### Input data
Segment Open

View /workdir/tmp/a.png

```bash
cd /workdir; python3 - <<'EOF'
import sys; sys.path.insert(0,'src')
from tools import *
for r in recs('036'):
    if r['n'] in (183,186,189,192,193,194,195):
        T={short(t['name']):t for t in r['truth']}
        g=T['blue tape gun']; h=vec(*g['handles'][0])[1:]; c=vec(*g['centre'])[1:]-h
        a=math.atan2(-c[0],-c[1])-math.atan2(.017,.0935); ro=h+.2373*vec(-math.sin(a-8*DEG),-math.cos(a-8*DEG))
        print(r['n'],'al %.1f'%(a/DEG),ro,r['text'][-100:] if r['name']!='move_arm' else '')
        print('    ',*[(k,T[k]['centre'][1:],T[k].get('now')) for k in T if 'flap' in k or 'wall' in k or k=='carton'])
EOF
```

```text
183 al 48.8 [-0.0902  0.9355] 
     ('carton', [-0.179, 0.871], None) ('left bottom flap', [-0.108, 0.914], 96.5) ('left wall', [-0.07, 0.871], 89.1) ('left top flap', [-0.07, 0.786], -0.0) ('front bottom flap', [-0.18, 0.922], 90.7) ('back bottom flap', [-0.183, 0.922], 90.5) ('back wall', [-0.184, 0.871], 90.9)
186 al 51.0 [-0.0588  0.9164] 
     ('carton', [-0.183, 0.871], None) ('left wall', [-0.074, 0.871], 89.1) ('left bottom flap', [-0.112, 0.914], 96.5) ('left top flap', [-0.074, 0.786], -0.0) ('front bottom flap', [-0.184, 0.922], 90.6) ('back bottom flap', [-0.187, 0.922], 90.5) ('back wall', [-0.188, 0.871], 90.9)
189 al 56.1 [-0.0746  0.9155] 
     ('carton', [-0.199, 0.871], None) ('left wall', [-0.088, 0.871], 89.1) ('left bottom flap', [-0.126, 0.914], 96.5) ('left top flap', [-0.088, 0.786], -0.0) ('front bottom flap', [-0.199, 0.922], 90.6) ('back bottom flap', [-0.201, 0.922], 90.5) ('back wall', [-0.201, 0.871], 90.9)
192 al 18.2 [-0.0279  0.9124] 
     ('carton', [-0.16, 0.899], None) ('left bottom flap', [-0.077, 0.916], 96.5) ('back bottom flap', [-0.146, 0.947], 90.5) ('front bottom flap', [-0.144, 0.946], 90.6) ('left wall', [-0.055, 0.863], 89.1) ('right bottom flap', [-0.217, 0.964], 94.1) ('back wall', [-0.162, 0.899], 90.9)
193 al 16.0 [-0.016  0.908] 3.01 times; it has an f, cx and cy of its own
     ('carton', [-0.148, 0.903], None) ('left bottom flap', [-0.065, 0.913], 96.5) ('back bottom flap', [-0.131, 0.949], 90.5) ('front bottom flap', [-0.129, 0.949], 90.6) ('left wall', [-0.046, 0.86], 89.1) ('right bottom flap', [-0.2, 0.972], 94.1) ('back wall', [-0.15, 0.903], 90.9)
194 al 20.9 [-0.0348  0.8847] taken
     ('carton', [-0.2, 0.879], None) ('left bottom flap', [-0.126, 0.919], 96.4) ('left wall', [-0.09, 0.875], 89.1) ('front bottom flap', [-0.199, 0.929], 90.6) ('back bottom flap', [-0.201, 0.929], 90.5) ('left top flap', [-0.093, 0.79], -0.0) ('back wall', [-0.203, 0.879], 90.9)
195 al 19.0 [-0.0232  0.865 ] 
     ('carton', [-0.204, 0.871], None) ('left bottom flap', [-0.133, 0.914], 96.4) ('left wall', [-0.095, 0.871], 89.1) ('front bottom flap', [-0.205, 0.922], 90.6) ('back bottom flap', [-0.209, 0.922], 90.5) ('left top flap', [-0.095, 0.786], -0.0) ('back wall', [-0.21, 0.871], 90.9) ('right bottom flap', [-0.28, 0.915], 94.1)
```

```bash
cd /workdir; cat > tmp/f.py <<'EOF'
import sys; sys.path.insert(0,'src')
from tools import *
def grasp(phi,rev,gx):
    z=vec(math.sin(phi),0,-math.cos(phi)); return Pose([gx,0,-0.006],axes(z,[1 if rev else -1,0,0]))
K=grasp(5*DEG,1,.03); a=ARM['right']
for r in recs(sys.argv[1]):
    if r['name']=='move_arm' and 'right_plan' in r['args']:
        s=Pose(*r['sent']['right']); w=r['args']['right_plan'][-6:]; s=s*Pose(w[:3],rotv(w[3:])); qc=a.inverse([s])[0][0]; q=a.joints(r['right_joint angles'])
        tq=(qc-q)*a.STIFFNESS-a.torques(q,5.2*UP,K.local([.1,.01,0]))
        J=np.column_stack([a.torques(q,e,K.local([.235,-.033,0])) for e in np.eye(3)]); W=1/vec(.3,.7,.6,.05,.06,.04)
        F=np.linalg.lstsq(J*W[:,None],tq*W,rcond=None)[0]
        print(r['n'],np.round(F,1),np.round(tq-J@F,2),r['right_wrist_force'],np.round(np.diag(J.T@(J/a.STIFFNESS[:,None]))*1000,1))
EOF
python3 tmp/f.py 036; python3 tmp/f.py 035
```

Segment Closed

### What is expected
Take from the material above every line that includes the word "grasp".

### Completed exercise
def grasp(phi,rev,gx):
K=grasp(5*DEG,1,.03); a=ARM['right']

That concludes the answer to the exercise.